Después de que lo despidieran de la taberna, da Vinci se vio en la misma disyuntiva: el ocio acababa con sus nervios. A pesar de que había salido con una imagen terrible del estudio de Verrochio, no se deshizo por completo de todas las amistades que había forjado. Entre las personas con las que seguía en contacto, el más cercano siempre fue Sandro Botticelli; aunque tenían posturas diferentes en lo que a la profesión se refería, se entendían bien en otros ámbitos. Es por esto que cuando se vio sin nada que hacer una vez más, da Vinci le propuso comenzar un negocio juntos; uno que pudieran administrar como quisieran, según sus reglas y sin nadie que los supervisara.

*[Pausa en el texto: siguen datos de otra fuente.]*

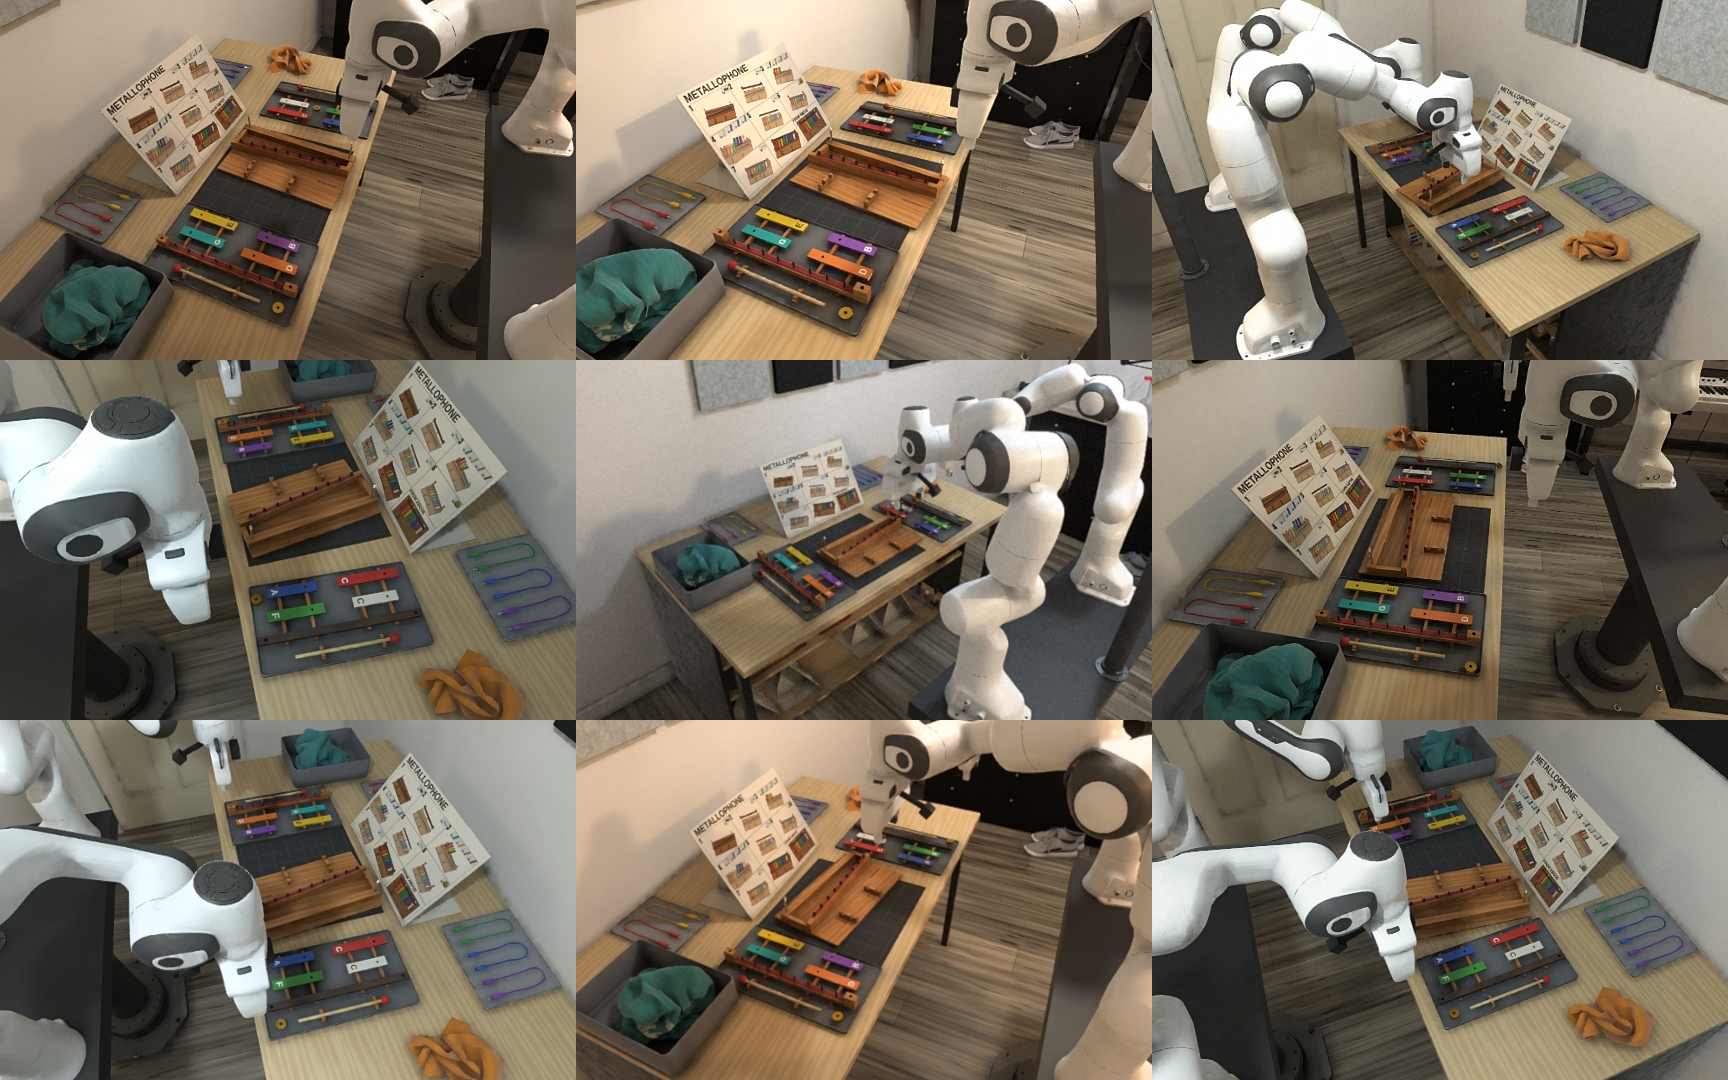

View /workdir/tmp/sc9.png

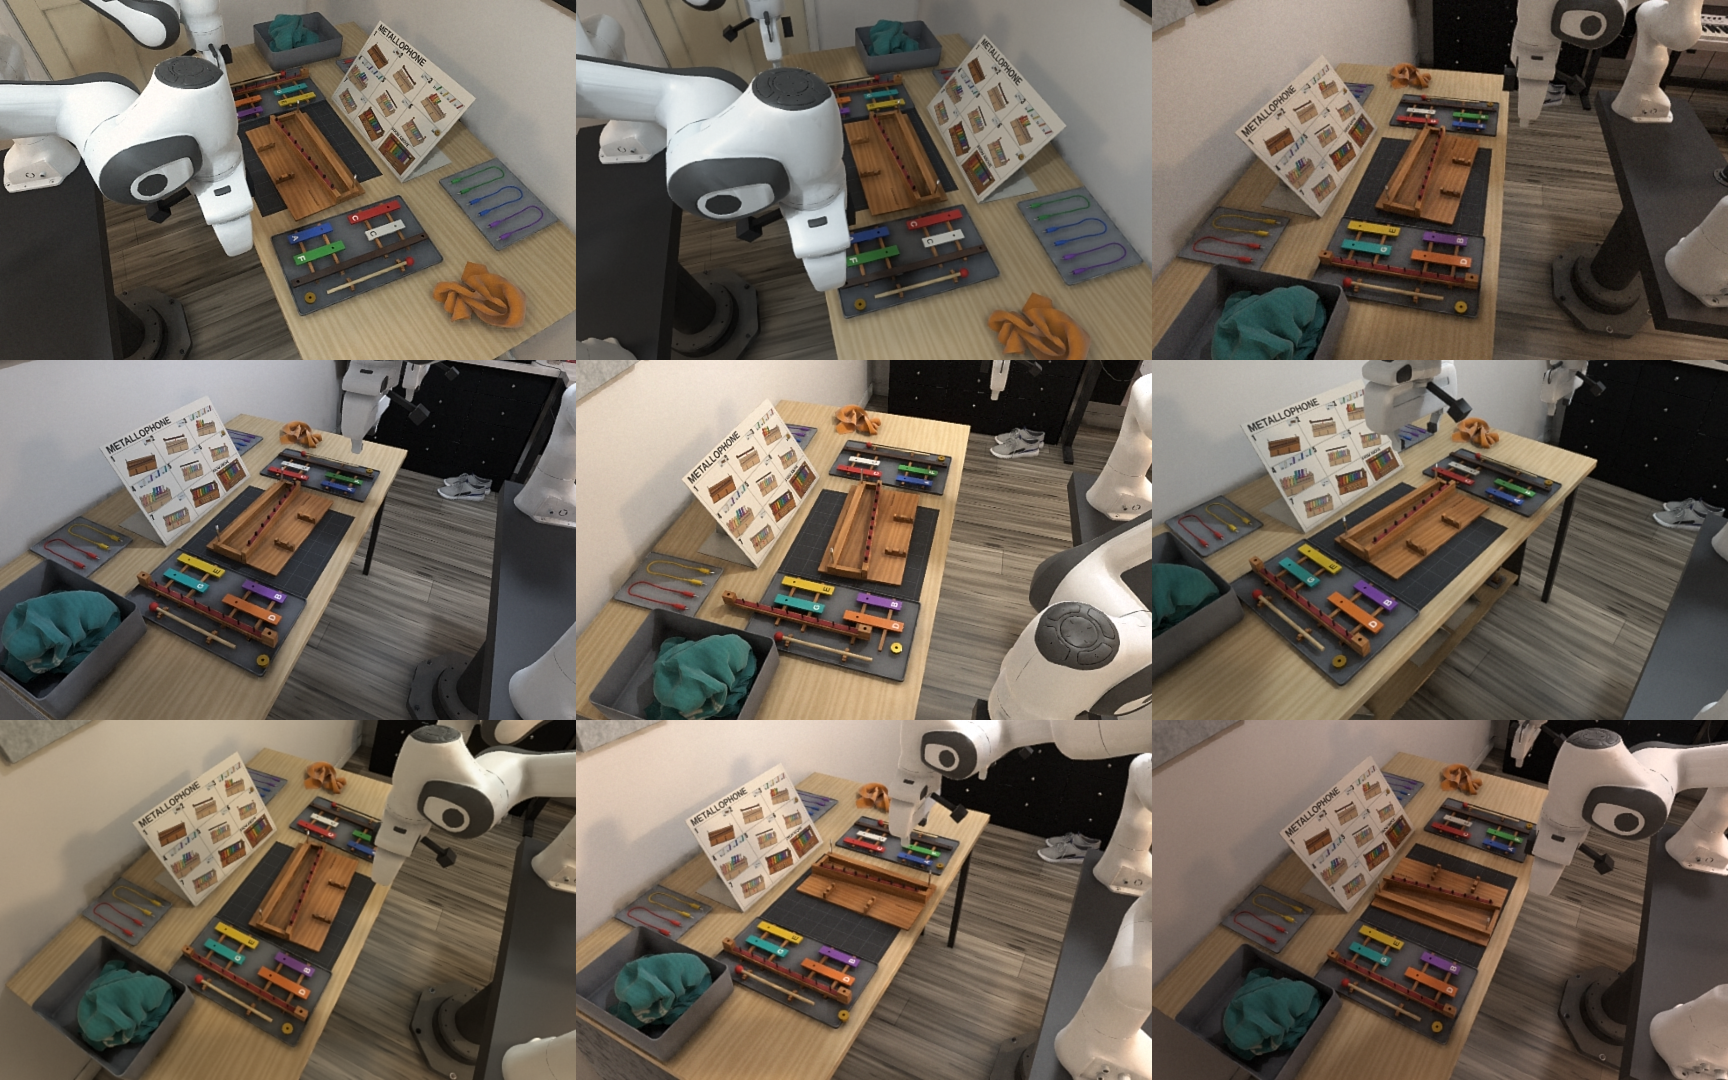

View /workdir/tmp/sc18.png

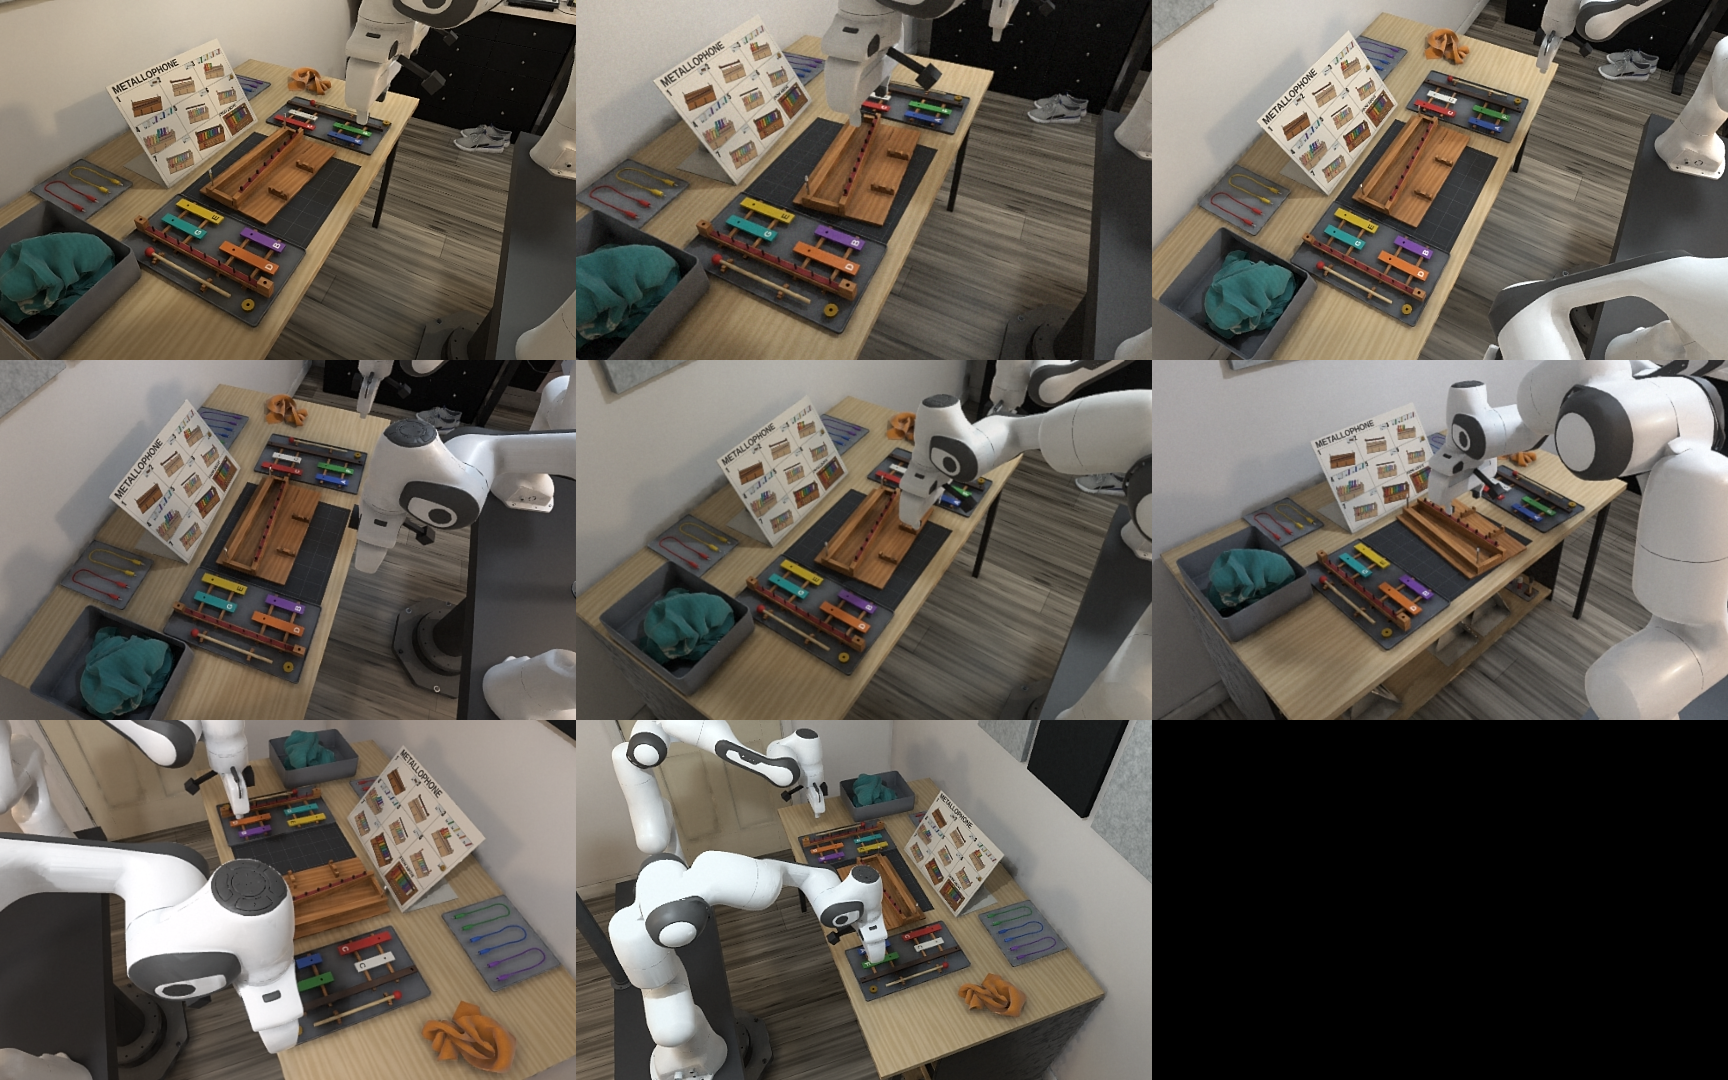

Compraron un local cerca de «Los tres caracoles» y decidieron nombrarlo «La enseña de las tres ranas de Sandro y Leonardo»; después de la inauguración, las personas estaban realmente intrigadas por el proyecto de los dos artistas, sobre todo porque habían elegido un lugar muy distinto al que normalmente se desarrollaban las personas de su gremio, y estaban más cerca de otro tipo de oficios. Los primeros meses el sitio estuvo a reventar: fuera por curiosidad o por morbo, la gente se acercaba a ver de qué se trataba; pero, al poco tiempo, la clientela disminuyó y los únicos que se mantuvieron fueron los obreros. No es de extrañarse que el negocio quebrara antes de cumplir un año de servicio.
Los trabajadores estaban furiosos: en vez de que les sirvieran porciones abundantes —correspondientes a una jornada laboral dura y larga—, Botticelli y da Vinci ofrecían raciones pequeñas, casi de culto, ya que lo verdaderamente importante era el sabor y no tanto la ración. Ambos querían generar una experiencia estética con cada platillo, para que los comensales pudieran disfrutar de una armonía entre lo que se veía y lo que se degustaba. Se trataban de «probaditas» dispuestas en un arreglo casi escultórico que parecía muy natural para la profesión que ambos tenían. Eran composiciones exquisitas pero que no resultaron muy gratas para los clientes de la zona.
Una tarde, justo al terminar el día de trabajo, se encontraron con una multitud enfurecida a las puertas del local. Los esperaban con fruta podrida y trinches mientras gritaban y hacían un escándalo. Pedían una cosa: que se fueran para siempre de ese lugar porque no podían soportar más las ridiculeces de los estudiantes de Bellas Artes. Fue así como terminó el negocio de Botticelli y da Vinci: un intento de llevar al paladar de los trabajadores sus obras más selectas, preparadas con un empeño que los obreros florentinos no supieron apreciar: las raciones eran demasiado pequeñas.